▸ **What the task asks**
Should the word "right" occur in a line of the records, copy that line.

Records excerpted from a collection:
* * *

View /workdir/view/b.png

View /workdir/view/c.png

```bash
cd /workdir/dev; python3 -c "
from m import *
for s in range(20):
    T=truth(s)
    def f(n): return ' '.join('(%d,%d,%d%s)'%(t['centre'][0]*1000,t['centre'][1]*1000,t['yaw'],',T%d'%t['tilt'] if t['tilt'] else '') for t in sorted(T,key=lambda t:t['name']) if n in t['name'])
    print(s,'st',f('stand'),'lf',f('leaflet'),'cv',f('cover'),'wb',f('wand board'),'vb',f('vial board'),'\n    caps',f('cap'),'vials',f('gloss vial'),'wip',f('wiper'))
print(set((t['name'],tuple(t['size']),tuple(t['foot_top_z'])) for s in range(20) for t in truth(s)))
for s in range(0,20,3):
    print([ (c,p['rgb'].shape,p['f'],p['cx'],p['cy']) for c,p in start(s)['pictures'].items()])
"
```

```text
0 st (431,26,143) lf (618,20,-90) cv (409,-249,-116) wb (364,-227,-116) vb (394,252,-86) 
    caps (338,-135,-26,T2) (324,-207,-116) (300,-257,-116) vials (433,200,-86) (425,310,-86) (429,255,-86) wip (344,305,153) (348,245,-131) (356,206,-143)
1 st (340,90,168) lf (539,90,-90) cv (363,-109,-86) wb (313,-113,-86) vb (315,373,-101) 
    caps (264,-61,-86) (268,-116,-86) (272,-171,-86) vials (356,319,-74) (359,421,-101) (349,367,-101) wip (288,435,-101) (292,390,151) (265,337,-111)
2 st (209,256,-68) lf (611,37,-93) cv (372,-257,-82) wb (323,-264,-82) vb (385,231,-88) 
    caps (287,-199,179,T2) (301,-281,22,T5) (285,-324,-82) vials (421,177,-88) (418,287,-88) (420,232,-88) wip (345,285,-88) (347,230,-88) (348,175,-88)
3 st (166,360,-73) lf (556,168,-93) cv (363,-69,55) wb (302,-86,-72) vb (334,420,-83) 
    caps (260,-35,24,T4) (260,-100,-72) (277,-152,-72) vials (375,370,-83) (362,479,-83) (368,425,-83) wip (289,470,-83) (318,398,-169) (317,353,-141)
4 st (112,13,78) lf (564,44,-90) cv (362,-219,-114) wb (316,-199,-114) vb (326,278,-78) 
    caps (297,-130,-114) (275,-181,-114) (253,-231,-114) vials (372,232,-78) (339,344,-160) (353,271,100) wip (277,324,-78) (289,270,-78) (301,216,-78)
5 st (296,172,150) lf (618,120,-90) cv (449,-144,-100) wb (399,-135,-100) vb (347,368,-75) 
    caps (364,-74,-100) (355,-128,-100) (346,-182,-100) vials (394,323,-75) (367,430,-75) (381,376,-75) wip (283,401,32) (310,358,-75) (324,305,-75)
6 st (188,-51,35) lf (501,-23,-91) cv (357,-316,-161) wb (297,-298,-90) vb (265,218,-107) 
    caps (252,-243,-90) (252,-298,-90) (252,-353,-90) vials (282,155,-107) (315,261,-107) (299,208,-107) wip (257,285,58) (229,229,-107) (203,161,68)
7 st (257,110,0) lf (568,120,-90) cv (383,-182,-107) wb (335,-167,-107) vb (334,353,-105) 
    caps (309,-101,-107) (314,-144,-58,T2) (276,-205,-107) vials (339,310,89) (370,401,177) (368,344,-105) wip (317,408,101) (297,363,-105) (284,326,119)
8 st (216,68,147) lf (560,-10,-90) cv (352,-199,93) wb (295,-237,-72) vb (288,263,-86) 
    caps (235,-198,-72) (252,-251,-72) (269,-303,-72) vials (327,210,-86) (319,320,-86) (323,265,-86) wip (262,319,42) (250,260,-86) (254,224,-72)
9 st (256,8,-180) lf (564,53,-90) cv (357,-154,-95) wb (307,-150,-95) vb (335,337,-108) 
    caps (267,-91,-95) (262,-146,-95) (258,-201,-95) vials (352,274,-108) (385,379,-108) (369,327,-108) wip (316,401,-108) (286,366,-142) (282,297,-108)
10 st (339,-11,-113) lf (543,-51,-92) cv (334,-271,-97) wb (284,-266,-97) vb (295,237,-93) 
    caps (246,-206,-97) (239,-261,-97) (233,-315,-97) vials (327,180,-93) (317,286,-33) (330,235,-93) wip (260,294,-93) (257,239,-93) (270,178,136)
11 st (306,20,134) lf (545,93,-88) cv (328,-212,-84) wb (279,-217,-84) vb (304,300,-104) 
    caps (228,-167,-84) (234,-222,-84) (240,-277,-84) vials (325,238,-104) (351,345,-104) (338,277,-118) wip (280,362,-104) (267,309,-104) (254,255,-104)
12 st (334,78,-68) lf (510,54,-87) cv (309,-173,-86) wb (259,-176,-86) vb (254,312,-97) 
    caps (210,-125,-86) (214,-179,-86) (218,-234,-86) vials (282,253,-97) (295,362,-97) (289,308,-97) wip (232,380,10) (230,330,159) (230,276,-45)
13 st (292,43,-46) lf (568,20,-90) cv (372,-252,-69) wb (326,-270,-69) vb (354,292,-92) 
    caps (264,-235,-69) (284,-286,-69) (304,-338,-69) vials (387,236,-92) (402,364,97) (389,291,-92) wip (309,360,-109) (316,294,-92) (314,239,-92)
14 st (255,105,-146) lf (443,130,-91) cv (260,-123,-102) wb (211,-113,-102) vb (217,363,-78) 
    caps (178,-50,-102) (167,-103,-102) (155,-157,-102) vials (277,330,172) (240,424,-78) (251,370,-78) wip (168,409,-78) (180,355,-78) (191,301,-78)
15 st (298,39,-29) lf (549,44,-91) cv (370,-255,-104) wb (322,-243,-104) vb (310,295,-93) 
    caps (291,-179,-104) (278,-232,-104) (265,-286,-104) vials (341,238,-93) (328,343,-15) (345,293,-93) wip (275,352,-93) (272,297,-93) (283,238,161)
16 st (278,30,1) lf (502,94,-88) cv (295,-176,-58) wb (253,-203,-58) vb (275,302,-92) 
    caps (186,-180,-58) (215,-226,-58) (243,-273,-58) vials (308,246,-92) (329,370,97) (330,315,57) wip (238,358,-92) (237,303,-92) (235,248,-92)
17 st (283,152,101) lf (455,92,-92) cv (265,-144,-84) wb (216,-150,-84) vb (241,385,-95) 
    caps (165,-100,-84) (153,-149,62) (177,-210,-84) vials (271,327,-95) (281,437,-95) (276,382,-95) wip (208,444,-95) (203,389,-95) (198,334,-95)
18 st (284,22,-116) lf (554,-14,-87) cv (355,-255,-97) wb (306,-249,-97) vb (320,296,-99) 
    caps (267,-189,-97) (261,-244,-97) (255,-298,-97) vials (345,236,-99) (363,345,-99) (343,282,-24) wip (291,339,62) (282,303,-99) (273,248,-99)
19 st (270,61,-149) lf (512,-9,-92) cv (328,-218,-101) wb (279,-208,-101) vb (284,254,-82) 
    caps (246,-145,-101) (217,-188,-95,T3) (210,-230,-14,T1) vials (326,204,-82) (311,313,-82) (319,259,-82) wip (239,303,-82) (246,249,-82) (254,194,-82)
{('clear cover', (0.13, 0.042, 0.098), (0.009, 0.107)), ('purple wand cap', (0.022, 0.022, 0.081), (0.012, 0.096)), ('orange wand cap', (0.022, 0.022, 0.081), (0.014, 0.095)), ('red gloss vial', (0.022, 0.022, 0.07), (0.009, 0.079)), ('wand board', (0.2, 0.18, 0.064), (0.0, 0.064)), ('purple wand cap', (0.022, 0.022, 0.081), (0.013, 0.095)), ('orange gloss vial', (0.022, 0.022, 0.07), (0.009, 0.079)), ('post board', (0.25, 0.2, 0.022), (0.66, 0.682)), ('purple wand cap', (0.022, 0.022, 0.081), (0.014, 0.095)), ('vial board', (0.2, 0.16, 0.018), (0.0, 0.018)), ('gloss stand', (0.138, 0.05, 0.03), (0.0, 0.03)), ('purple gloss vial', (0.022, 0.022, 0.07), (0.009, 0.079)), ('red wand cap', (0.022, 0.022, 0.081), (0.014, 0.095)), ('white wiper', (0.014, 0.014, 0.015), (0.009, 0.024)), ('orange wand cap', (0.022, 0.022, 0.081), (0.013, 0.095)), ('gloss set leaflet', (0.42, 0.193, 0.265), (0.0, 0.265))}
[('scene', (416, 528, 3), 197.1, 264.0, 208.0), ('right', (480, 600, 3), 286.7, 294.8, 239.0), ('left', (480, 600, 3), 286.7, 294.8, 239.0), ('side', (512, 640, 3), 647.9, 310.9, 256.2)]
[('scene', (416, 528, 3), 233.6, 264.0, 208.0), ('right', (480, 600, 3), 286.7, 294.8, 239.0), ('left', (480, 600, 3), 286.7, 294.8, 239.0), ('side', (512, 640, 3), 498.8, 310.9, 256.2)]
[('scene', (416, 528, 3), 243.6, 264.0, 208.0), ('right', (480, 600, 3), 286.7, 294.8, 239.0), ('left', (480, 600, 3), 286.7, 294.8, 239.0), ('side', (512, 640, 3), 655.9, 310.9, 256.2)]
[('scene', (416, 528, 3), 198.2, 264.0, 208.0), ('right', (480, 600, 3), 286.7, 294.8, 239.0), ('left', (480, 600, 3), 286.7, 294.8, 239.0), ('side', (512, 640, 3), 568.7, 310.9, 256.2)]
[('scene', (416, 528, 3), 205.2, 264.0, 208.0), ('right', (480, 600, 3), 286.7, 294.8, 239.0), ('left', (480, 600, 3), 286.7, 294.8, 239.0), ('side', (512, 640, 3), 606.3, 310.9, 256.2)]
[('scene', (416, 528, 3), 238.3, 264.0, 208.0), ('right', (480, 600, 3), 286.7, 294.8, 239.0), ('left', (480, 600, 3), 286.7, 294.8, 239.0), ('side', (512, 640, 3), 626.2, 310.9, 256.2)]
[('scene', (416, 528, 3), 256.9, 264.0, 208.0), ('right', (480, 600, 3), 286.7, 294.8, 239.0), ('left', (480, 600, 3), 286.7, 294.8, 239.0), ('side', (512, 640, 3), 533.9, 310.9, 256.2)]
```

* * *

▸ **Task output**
[('scene', (416, 528, 3), 197.1, 264.0, 208.0), ('right', (480, 600, 3), 286.7, 294.8, 239.0), ('left', (480, 600, 3), 286.7, 294.8, 239.0), ('side', (512, 640, 3), 647.9, 310.9, 256.2)]
[('scene', (416, 528, 3), 233.6, 264.0, 208.0), ('right', (480, 600, 3), 286.7, 294.8, 239.0), ('left', (480, 600, 3), 286.7, 294.8, 239.0), ('side', (512, 640, 3), 498.8, 310.9, 256.2)]
[('scene', (416, 528, 3), 243.6, 264.0, 208.0), ('right', (480, 600, 3), 286.7, 294.8, 239.0), ('left', (480, 600, 3), 286.7, 294.8, 239.0), ('side', (512, 640, 3), 655.9, 310.9, 256.2)]
[('scene', (416, 528, 3), 198.2, 264.0, 208.0), ('right', (480, 600, 3), 286.7, 294.8, 239.0), ('left', (480, 600, 3), 286.7, 294.8, 239.0), ('side', (512, 640, 3), 568.7, 310.9, 256.2)]
[('scene', (416, 528, 3), 205.2, 264.0, 208.0), ('right', (480, 600, 3), 286.7, 294.8, 239.0), ('left', (480, 600, 3), 286.7, 294.8, 239.0), ('side', (512, 640, 3), 606.3, 310.9, 256.2)]
[('scene', (416, 528, 3), 238.3, 264.0, 208.0), ('right', (480, 600, 3), 286.7, 294.8, 239.0), ('left', (480, 600, 3), 286.7, 294.8, 239.0), ('side', (512, 640, 3), 626.2, 310.9, 256.2)]
[('scene', (416, 528, 3), 256.9, 264.0, 208.0), ('right', (480, 600, 3), 286.7, 294.8, 239.0), ('left', (480, 600, 3), 286.7, 294.8, 239.0), ('side', (512, 640, 3), 533.9, 310.9, 256.2)]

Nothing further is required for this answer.